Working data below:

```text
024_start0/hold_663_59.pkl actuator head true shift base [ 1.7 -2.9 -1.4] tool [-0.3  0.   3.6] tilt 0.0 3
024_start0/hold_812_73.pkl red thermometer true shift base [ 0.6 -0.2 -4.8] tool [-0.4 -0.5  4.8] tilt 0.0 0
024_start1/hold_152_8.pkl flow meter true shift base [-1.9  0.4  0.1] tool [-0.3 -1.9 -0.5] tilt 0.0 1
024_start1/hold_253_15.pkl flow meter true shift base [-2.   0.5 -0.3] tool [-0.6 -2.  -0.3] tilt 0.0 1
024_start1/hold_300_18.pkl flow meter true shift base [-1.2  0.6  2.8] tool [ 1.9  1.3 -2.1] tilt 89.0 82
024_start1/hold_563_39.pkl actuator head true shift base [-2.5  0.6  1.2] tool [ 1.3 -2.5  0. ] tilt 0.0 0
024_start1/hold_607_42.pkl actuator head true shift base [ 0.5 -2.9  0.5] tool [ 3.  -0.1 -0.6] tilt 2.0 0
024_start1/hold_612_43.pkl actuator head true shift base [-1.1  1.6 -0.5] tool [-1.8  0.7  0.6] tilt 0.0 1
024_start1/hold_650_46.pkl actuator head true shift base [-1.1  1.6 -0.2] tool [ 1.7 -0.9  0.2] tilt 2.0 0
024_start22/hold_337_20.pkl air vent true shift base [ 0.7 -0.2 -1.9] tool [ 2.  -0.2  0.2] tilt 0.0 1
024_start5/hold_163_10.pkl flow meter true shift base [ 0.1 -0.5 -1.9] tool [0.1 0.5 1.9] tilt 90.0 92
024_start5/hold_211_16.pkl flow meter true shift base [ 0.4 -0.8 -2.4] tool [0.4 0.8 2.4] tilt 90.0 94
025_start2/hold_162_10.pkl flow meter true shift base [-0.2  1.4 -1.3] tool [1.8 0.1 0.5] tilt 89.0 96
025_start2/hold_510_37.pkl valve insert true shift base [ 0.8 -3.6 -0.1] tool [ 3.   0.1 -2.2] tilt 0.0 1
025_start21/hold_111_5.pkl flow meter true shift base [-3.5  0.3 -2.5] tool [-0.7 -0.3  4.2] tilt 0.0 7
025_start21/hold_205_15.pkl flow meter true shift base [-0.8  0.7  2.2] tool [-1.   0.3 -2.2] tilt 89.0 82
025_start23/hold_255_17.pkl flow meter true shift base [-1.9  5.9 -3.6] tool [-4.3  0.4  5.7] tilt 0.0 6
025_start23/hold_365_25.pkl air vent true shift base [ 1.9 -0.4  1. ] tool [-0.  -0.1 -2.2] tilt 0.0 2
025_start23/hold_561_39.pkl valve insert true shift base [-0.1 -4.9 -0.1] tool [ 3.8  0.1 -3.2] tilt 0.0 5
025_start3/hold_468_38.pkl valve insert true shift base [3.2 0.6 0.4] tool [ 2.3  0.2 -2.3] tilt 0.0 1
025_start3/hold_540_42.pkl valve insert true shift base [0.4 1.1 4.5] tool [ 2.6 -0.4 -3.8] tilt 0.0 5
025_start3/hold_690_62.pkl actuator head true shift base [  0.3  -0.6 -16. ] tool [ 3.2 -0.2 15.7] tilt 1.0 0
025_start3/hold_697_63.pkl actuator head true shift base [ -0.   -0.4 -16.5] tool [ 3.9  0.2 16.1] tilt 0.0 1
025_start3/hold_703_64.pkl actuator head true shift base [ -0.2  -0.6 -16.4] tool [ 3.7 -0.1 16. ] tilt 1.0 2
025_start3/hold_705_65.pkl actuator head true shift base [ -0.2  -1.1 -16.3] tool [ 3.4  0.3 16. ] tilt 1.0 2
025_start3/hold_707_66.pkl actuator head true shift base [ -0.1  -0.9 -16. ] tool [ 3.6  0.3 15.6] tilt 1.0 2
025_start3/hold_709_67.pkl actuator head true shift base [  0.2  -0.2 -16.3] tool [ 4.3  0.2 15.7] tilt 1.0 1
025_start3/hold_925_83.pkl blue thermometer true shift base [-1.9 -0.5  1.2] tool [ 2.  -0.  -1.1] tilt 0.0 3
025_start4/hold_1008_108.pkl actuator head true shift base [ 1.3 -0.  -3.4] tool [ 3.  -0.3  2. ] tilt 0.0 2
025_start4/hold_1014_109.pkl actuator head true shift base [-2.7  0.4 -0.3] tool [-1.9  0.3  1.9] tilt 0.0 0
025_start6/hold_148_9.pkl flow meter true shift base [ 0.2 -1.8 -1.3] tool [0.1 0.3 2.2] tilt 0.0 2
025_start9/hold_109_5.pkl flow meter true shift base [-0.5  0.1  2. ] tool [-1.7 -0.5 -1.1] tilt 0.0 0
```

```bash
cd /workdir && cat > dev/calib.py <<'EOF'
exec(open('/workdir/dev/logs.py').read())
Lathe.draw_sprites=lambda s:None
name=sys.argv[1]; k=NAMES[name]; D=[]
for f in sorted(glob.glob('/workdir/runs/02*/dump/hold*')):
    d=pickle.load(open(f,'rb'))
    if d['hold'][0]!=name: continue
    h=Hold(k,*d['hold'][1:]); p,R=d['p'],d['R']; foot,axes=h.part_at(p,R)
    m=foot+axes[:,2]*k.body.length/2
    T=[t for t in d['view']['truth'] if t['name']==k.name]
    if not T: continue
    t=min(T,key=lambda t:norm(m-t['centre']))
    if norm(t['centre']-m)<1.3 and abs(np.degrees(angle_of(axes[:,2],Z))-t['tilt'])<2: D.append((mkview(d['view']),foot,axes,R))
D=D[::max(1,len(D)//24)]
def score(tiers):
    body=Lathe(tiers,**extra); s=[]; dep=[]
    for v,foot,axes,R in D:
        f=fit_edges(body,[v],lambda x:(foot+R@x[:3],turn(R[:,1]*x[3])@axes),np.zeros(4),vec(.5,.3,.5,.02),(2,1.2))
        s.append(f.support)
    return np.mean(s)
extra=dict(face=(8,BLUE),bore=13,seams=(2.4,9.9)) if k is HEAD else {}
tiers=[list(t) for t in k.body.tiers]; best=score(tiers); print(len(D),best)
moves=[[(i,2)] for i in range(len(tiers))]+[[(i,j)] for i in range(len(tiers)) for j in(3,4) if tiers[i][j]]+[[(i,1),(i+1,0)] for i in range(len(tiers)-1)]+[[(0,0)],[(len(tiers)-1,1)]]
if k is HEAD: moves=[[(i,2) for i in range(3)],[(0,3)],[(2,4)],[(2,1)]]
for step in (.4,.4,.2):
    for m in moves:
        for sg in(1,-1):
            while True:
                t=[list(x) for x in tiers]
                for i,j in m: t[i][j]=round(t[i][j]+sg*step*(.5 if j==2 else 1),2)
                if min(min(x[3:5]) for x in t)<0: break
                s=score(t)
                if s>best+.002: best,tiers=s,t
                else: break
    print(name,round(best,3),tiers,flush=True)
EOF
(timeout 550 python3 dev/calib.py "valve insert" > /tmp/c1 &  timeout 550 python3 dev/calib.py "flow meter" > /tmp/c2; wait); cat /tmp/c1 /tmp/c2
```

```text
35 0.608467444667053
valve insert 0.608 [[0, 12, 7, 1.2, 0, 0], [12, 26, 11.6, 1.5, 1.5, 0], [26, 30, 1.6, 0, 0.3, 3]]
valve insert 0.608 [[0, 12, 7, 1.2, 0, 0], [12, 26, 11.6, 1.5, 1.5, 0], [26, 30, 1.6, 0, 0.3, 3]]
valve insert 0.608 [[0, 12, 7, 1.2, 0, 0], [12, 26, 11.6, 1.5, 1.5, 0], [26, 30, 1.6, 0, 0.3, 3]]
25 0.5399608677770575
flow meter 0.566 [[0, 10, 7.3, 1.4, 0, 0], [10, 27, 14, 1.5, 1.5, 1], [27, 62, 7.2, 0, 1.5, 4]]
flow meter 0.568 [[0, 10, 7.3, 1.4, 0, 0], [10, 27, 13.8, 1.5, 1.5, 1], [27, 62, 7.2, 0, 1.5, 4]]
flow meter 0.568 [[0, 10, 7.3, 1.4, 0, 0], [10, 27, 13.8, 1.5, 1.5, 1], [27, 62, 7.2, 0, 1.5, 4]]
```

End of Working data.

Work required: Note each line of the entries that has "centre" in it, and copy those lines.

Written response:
    t=min(T,key=lambda t:norm(m-t['centre']))
    if norm(t['centre']-m)<1.3 and abs(np.degrees(angle_of(axes[:,2],Z))-t['tilt'])<2: D.append((mkview(d['view']),foot,axes,R))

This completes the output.